Kamila memberi hidup ke sebuah topik yang memang pantas didiskusikan.

by Whiteboard Journal

 

Teks: Deandra Aurellia
Foto: Fourcolour Films

Pesan tegas tentang kebebasan perempuan dan penentuan nasib diri sendiri disampaikan dengan lembut dalam “Yuni,” sebuah kisah remaja yang menarik tentang seorang siswi berusia 16 tahun yang tidak tahu persis apa yang ingin ia lakukan dengan hidupnya. Namun, dirinya yakin bahwa ia tidak siap untuk mengikuti tradisi dan menjadi pengantin remaja. Film ketiga yang disutradarai solo oleh Kamila Andini (“Sekala Niskala”) ini mengangkat topik yang patut didiskusikan, dan semakin memperkuat posisinya sebagai suara vital dan cerdas dalam sinema kontemporer Indonesia. “Yuni” pasti akan melejit popularitasnya di segelintir festival film, karena film ini memiliki seluruh faktor yang mendukung kesuksesan komersial, ditambah pengangkatan topik yang merupakan bahan pembicaraan yang menarik.

Kekuatan besar “Yuni” terletak pada konstruksinya yang sederhana dan cara pendekatannya terhadap subjek sensitif seperti seks remaja dan perjodohan dalam masyarakat Muslim. Skenario karya Kamila dan Prima Rusdi tidak menghindar dari apa pun, tetapi juga tidak kaku untuk menyampaikan pesan-pesan progresif dan persuasifnya.

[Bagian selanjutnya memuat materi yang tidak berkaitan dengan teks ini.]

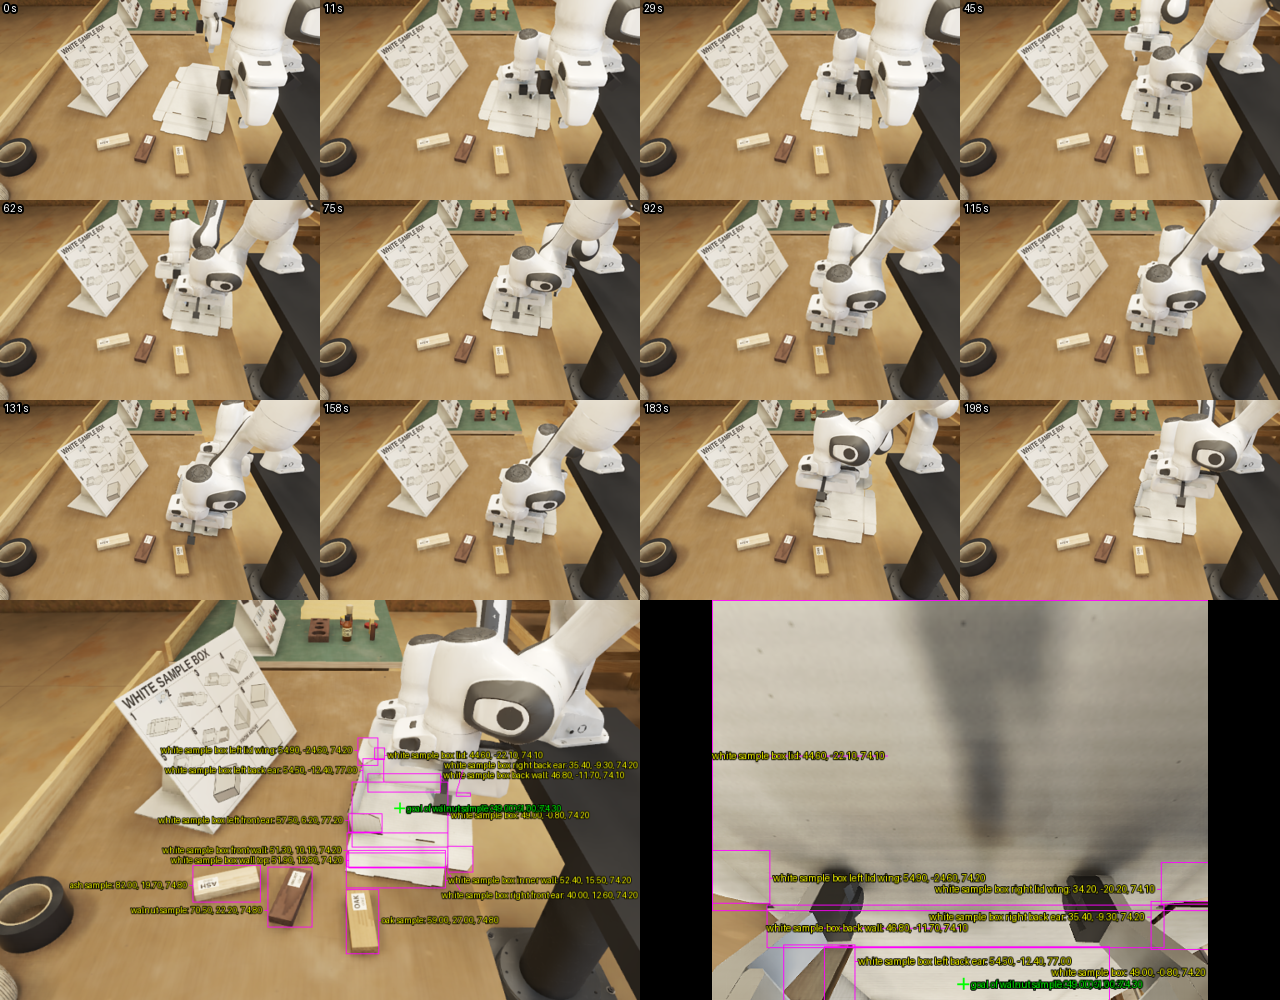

Seorang gadis pintar dengan obsesi warna ungu (warna yang terkait dengan kekuatan, kebijaksanaan dan spiritualitas), Yuni (Arawinda Kirana) menghadiri sekolah menengah yang berencana untuk menerapkan tes keperawanan wajib untuk semua siswa perempuan dan telah melarang musik dengan alasan yang tidak sesuai dengan ajaran Islam. Namun, Yuni bersikeras membebaskan dirinya dari larangan-larangan tersebut. Asalkan nilainya tetap tinggi dan ia tidak menikah, dia akan memenuhi syarat untuk beasiswa perguruan tinggi yang sangat berharga.

Belajar bukanlah masalah. Menghindari pernikahan adalah tantangan besarnya. Karena kedua orang tuanya bekerja di Jakarta yang jauh, Yuni tinggal bersama neneknya (Nazla Thoyib), seorang wanita baik hati namun berpemikiran kolot yang memberi tahu Yuni bahwa pernikahan adalah berkah dan “kita tidak boleh menolak berkah.” Yuni kemudian membuktikan palsunya mitos kuno yang mengatakan menolak dua lamaran nantinya akan susah mendapatkan suami. Pertama yang ditolak adalah pekerja bangunan, Iman (Muhammad Khan), diikuti oleh Mang Dodi (Toto St. Radik), pria beristri yang berusia tiga kali lipat usia Yuni yang bersedia membayar mahar 50 juta rupiah untuk mendapatkan istri kedua.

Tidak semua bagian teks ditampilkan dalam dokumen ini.